Relations began to improve from 1271/1855 onwards, and on 30 Jomādā I 1273/26 January 1857 the definitive Treaty of Peshawar restored them to such good effect, from both points of view, that Dōst Moḥammad deliberately refrained from intervening during the Indian Mutiny and the British acquiesced in his conquest of Herat in 1279/1863. Dōst Moḥammad died in 1279/1863, the ruler of a country at last more or less united. His family was destined to rule Afghanistan for most of the next 115 years. But immediately after his death quarrels among his sons disrupted the hard-won unity. The ultimately successful son, Šēr ʿAlī, conferred with the Viceroy on a visit to India in 1285/1869, when the treaty with Dōst Moḥammad was re-affirmed. There was no new treaty, even though Central Asian khanates were falling one by one before the steady Russian advance.

Indeed 1285/1868 was the year of Bokhara’s submission to the status of vassal of the Russian emperor. In the circumstances it is not very remarkable that advocates of the forward policy in British India became more influential in the seventies. Under their influence Afghanistan was pressed to receive observers in Herat (always regarded as the strategic hinge of an advance through Afghan territory) and a mission in Kabul. Šēr ʿAlī just as persistently declined to receive them. He might have succeeded in fending off the British if he had not delayed his reply to them in 1295/1878, when a Russian diplomatic mission arrived in Kabul. The message to which the British wanted a reply invited him once again to receive a British mission as well. By Šawwāl/October a new message reached him in the form of an ultimatum, and a British military force was set in motion.
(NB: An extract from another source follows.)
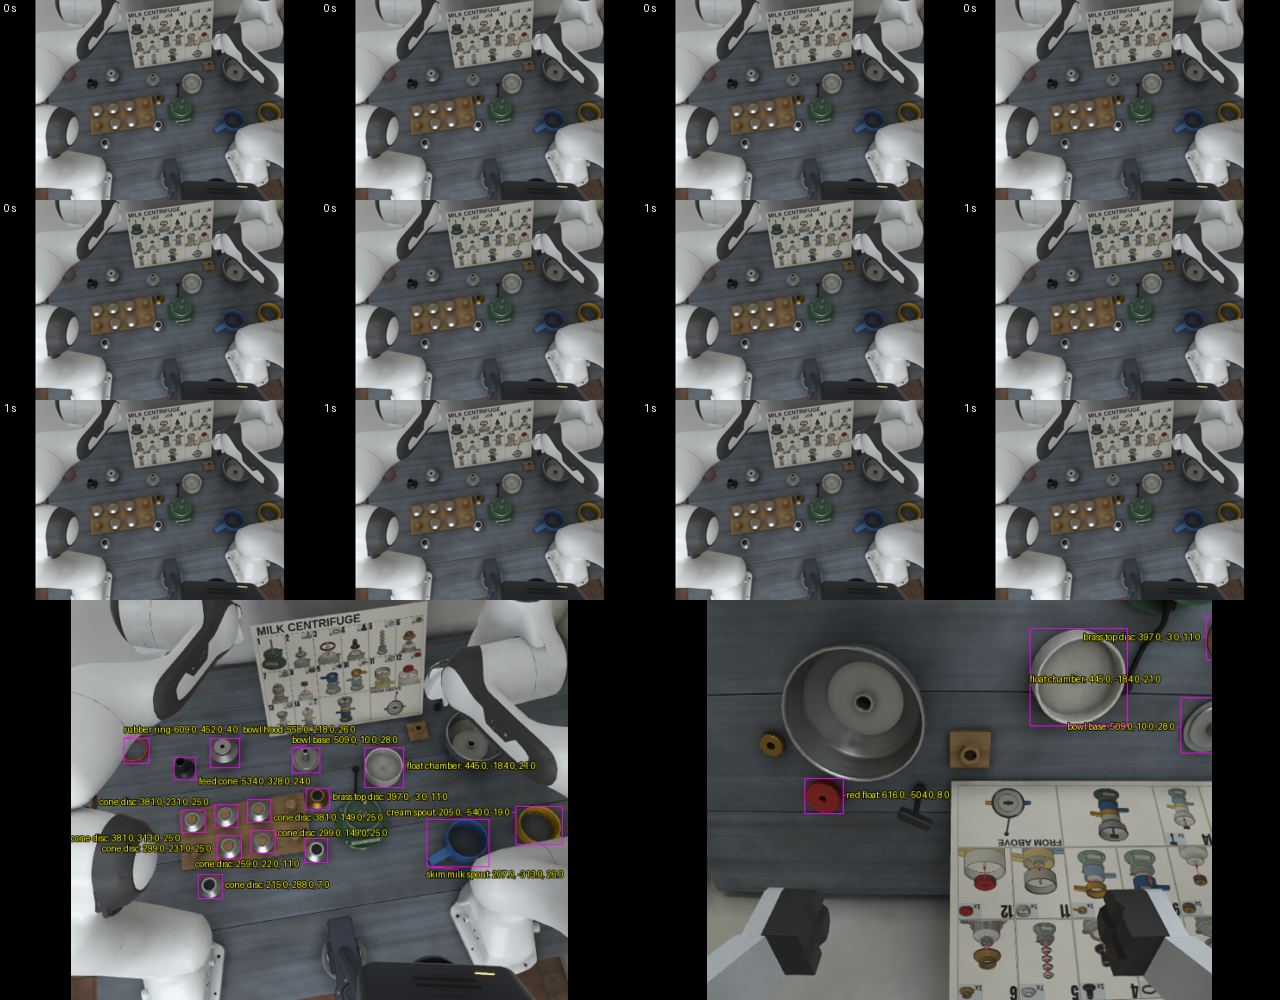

Šēr ʿAlī died early in 1296/1879. His son and successor, Yaʿqūb Khan, feeling betrayed by the Russians, entered into the Treaty of Gandamak, which gave the British all they had asked and Šēr ʿAlī had refused, i.e., British control of Afghanistan’s foreign relations, a permanent British envoy in Kabul and a military presence in the passes leading into India. In return Yaʿqūb was to receive an annual subsidy.

The British envoy, Sir Louis Cavagnari, took up residence in Kabul, but he suffered the same fate as Sir William Macnaghten and Sir Alexander Burnes a generation earlier. He and his entire staff and escort were massacred on 16 Ramażān 1296/3 September 1879. The war that had been interrupted by the Treaty of Gandamak resumed, and the British occupied Kabul and deposed Yaʿqūb (see Second Anglo-Afghan war). They knew better than to stay; they welcomed another of Dōst Moḥammad’s grandsons, ʿAbd-al-Raḥmān, when he arrived to claim the throne in 1297/1880. By then a new government in London had repudiated its predecessor’s forward policy. The British force returned to its bases in India in 1298/1881, leaving ʿAbd-al-Raḥmān to preserve the neutrality of Afghanistan under his tough personal rule. In an exchange of letters, not a treaty, he had accepted British supervision of his country’s foreign relations and Britain’s continued control of the passes into India, all in return for a subsidy. This unpromising arrangement endured for the remaining 20 years of ʿAbd-al-Raḥmān’s life, in spite of the stresses and strains induced by the Russian advance that caused the Panǰdeh incident in 1302/1885 and in spite of controversies about Afghanistan’s frontiers.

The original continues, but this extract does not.